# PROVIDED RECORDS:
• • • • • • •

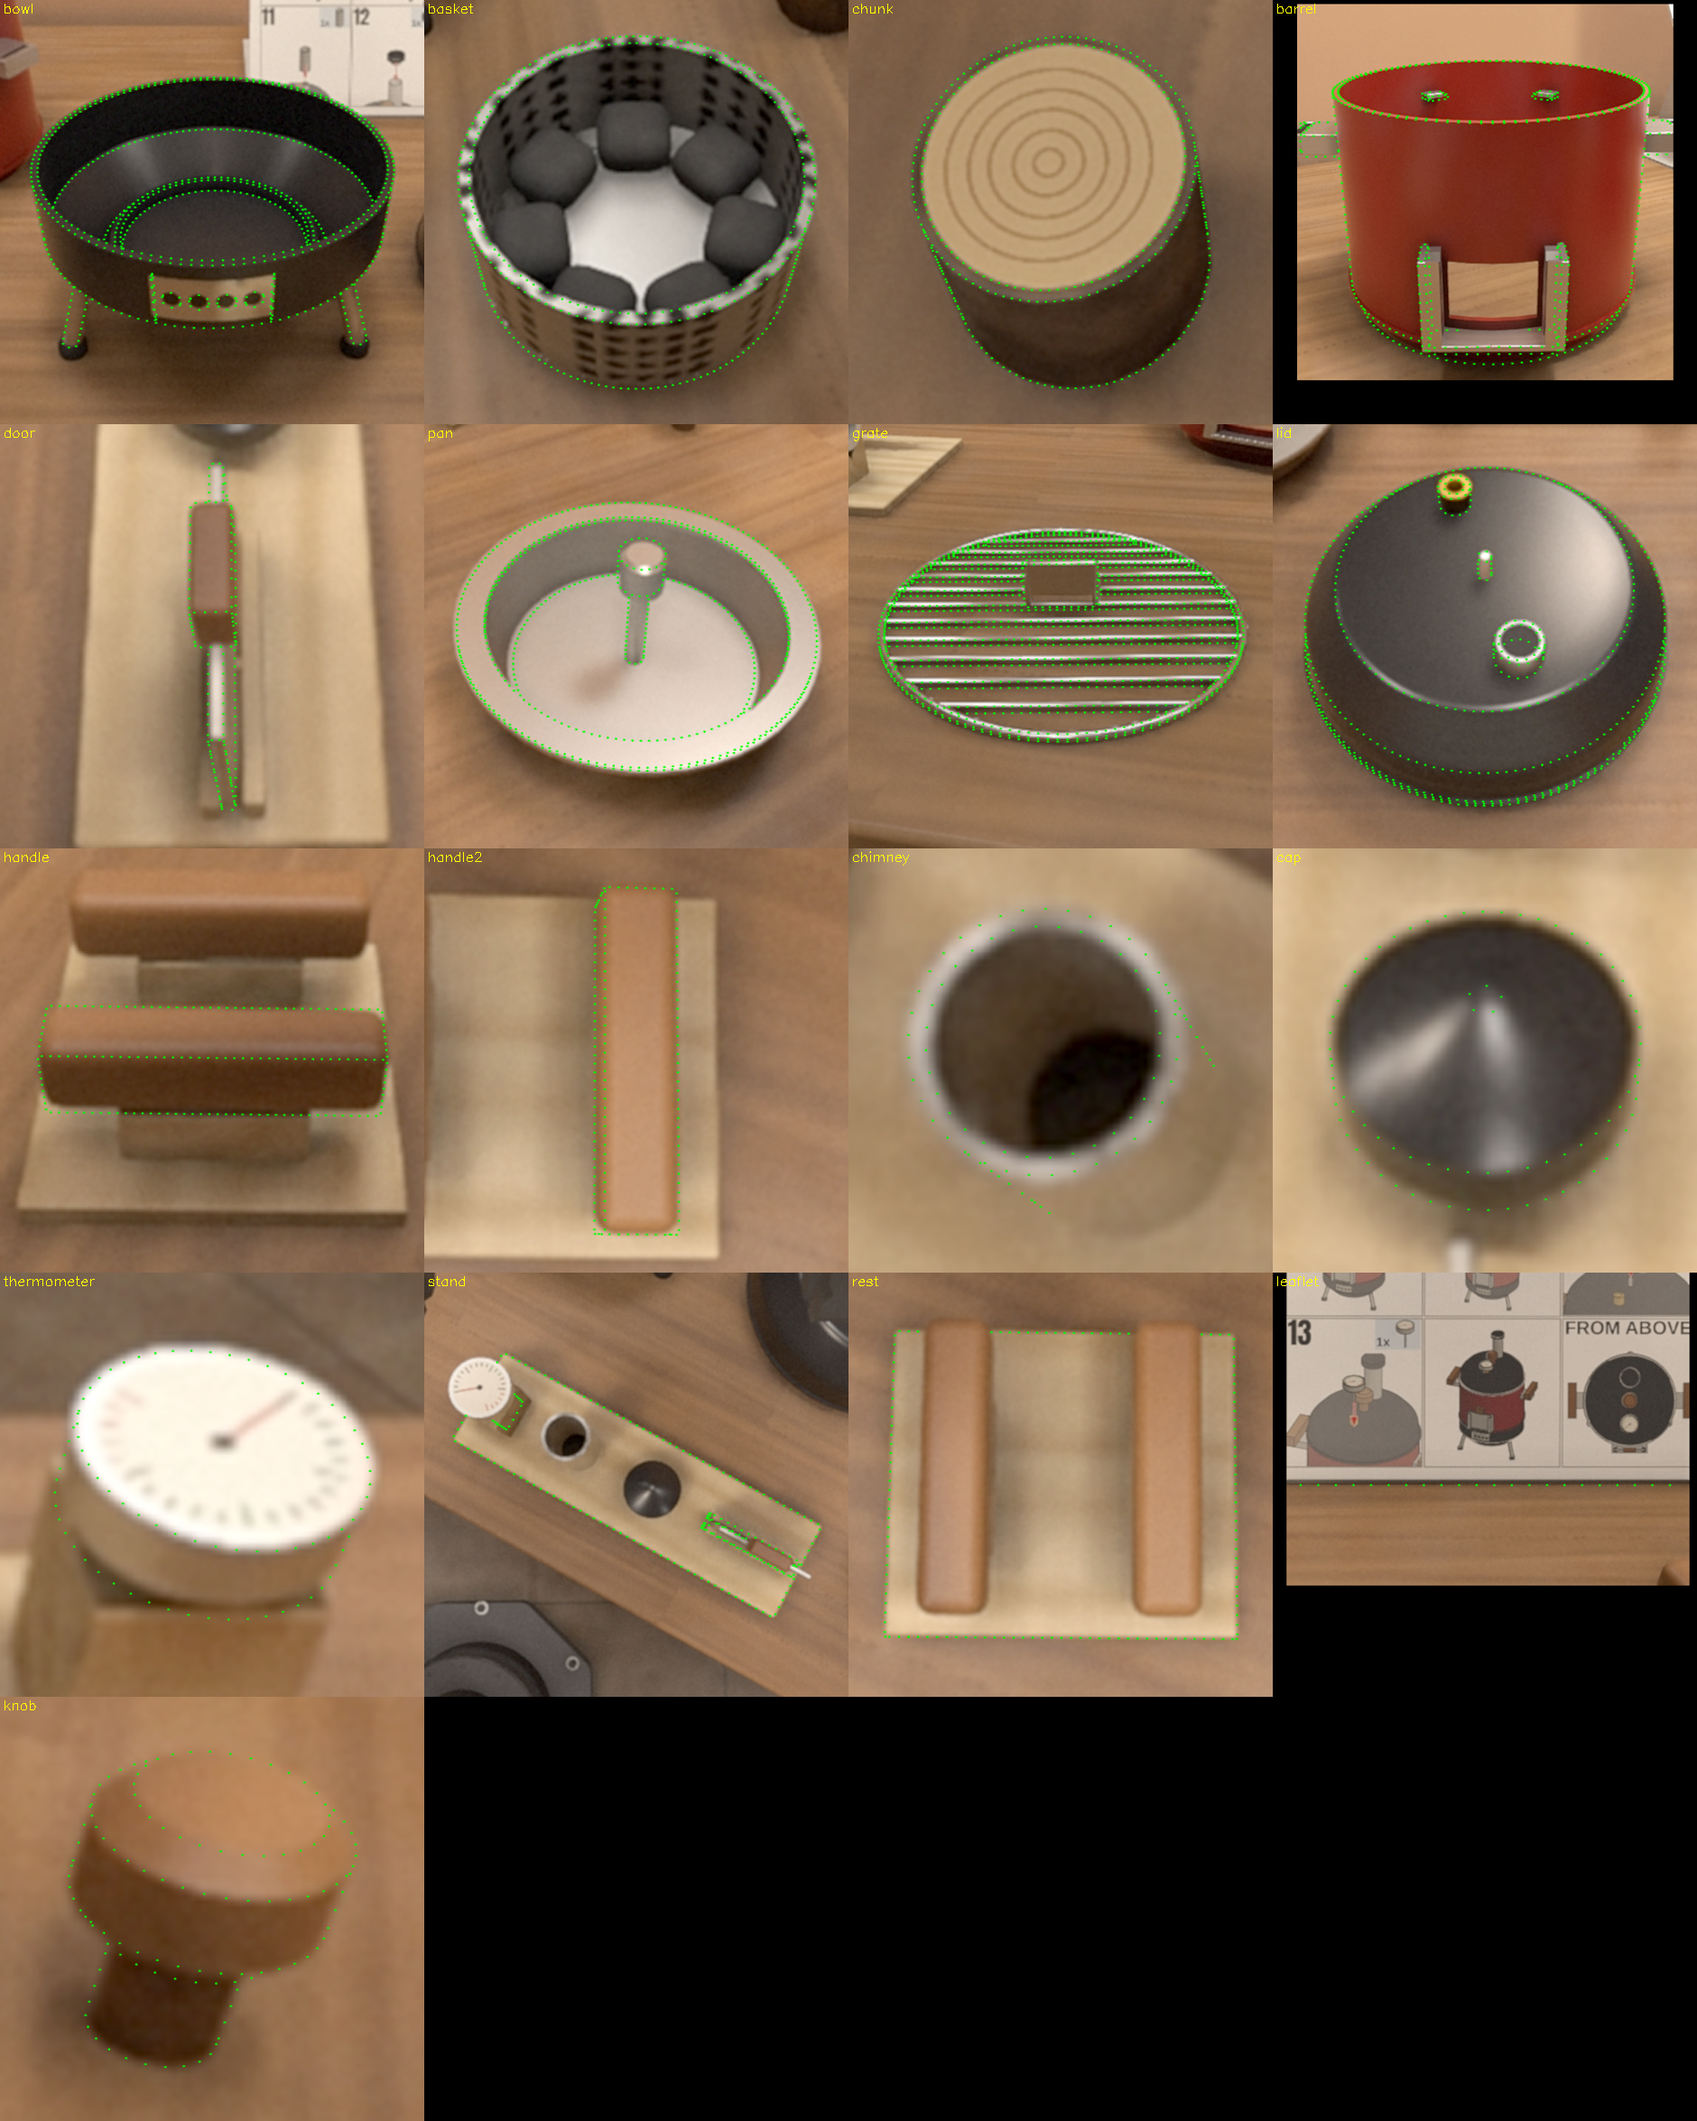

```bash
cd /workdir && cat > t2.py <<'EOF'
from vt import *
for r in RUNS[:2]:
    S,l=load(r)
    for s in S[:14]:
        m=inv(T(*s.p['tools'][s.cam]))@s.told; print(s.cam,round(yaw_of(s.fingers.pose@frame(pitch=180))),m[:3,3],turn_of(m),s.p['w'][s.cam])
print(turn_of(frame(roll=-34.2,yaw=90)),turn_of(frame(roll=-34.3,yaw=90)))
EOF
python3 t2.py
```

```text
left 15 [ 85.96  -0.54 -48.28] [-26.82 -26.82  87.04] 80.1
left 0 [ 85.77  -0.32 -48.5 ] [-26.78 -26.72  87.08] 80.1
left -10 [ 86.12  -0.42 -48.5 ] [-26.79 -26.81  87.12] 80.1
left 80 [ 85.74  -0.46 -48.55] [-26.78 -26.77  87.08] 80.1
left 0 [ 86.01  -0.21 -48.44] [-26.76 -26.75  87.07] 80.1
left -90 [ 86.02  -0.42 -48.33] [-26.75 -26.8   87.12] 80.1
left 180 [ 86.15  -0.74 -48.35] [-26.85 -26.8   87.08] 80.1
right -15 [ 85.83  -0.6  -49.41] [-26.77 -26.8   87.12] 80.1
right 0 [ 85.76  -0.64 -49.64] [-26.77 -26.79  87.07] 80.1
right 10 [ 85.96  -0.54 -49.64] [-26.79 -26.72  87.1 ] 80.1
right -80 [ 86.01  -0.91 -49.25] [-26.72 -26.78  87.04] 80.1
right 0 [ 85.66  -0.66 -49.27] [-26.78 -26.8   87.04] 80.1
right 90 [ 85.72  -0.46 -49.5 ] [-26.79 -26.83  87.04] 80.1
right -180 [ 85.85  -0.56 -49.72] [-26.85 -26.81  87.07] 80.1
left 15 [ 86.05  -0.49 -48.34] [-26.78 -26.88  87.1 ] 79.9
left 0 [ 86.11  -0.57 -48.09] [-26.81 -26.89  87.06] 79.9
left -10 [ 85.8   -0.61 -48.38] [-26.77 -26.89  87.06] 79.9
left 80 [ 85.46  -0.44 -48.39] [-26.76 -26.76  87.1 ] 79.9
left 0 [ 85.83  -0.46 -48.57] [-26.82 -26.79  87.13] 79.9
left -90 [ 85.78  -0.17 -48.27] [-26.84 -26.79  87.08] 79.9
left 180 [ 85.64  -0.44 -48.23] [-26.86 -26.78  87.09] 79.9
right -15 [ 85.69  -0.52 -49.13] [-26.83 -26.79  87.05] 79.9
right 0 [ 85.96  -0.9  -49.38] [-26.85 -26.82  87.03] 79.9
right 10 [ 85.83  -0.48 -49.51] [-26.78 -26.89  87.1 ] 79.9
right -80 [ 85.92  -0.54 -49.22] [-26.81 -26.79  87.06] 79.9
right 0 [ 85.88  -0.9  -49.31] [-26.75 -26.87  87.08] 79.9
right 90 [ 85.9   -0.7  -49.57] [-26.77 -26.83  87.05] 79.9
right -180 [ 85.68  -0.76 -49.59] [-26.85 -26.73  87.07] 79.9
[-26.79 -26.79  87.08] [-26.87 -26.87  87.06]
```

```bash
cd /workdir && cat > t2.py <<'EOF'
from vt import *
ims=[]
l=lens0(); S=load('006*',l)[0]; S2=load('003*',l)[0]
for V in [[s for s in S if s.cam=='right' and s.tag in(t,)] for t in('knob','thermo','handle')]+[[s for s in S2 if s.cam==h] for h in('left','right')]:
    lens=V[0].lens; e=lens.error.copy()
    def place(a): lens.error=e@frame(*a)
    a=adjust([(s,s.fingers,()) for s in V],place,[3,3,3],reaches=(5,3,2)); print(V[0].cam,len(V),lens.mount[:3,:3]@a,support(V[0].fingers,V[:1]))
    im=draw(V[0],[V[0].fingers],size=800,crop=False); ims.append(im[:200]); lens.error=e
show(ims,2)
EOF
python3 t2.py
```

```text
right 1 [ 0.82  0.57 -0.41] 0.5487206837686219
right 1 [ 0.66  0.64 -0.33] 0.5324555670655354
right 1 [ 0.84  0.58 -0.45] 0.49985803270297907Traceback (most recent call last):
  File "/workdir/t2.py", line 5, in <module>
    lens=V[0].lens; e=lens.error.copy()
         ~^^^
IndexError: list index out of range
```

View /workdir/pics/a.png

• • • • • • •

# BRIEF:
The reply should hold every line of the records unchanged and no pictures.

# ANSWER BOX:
```bash
cd /workdir && cat > t2.py <<'EOF'
from vt import *
for r in RUNS[:2]:
    S,l=load(r)
    for s in S[:14]:
        m=inv(T(*s.p['tools'][s.cam]))@s.told; print(s.cam,round(yaw_of(s.fingers.pose@frame(pitch=180))),m[:3,3],turn_of(m),s.p['w'][s.cam])
print(turn_of(frame(roll=-34.2,yaw=90)),turn_of(frame(roll=-34.3,yaw=90)))
EOF
python3 t2.py
```

```text
left 15 [ 85.96  -0.54 -48.28] [-26.82 -26.82  87.04] 80.1
left 0 [ 85.77  -0.32 -48.5 ] [-26.78 -26.72  87.08] 80.1
left -10 [ 86.12  -0.42 -48.5 ] [-26.79 -26.81  87.12] 80.1
left 80 [ 85.74  -0.46 -48.55] [-26.78 -26.77  87.08] 80.1
left 0 [ 86.01  -0.21 -48.44] [-26.76 -26.75  87.07] 80.1
left -90 [ 86.02  -0.42 -48.33] [-26.75 -26.8   87.12] 80.1
left 180 [ 86.15  -0.74 -48.35] [-26.85 -26.8   87.08] 80.1
right -15 [ 85.83  -0.6  -49.41] [-26.77 -26.8   87.12] 80.1
right 0 [ 85.76  -0.64 -49.64] [-26.77 -26.79  87.07] 80.1
right 10 [ 85.96  -0.54 -49.64] [-26.79 -26.72  87.1 ] 80.1
right -80 [ 86.01  -0.91 -49.25] [-26.72 -26.78  87.04] 80.1
right 0 [ 85.66  -0.66 -49.27] [-26.78 -26.8   87.04] 80.1
right 90 [ 85.72  -0.46 -49.5 ] [-26.79 -26.83  87.04] 80.1
right -180 [ 85.85  -0.56 -49.72] [-26.85 -26.81  87.07] 80.1
left 15 [ 86.05  -0.49 -48.34] [-26.78 -26.88  87.1 ] 79.9
left 0 [ 86.11  -0.57 -48.09] [-26.81 -26.89  87.06] 79.9
left -10 [ 85.8   -0.61 -48.38] [-26.77 -26.89  87.06] 79.9
left 80 [ 85.46  -0.44 -48.39] [-26.76 -26.76  87.1 ] 79.9
left 0 [ 85.83  -0.46 -48.57] [-26.82 -26.79  87.13] 79.9
left -90 [ 85.78  -0.17 -48.27] [-26.84 -26.79  87.08] 79.9
left 180 [ 85.64  -0.44 -48.23] [-26.86 -26.78  87.09] 79.9
right -15 [ 85.69  -0.52 -49.13] [-26.83 -26.79  87.05] 79.9
right 0 [ 85.96  -0.9  -49.38] [-26.85 -26.82  87.03] 79.9
right 10 [ 85.83  -0.48 -49.51] [-26.78 -26.89  87.1 ] 79.9
right -80 [ 85.92  -0.54 -49.22] [-26.81 -26.79  87.06] 79.9
right 0 [ 85.88  -0.9  -49.31] [-26.75 -26.87  87.08] 79.9
right 90 [ 85.9   -0.7  -49.57] [-26.77 -26.83  87.05] 79.9
right -180 [ 85.68  -0.76 -49.59] [-26.85 -26.73  87.07] 79.9
[-26.79 -26.79  87.08] [-26.87 -26.87  87.06]
```

```bash
cd /workdir && cat > t2.py <<'EOF'
from vt import *
ims=[]
l=lens0(); S=load('006*',l)[0]; S2=load('003*',l)[0]
for V in [[s for s in S if s.cam=='right' and s.tag in(t,)] for t in('knob','thermo','handle')]+[[s for s in S2 if s.cam==h] for h in('left','right')]:
    lens=V[0].lens; e=lens.error.copy()
    def place(a): lens.error=e@frame(*a)
    a=adjust([(s,s.fingers,()) for s in V],place,[3,3,3],reaches=(5,3,2)); print(V[0].cam,len(V),lens.mount[:3,:3]@a,support(V[0].fingers,V[:1]))
    im=draw(V[0],[V[0].fingers],size=800,crop=False); ims.append(im[:200]); lens.error=e
show(ims,2)
EOF
python3 t2.py
```

```text
right 1 [ 0.82  0.57 -0.41] 0.5487206837686219
right 1 [ 0.66  0.64 -0.33] 0.5324555670655354
right 1 [ 0.84  0.58 -0.45] 0.49985803270297907Traceback (most recent call last):
  File "/workdir/t2.py", line 5, in <module>
    lens=V[0].lens; e=lens.error.copy()
         ~^^^
IndexError: list index out of range
```

View /workdir/pics/a.png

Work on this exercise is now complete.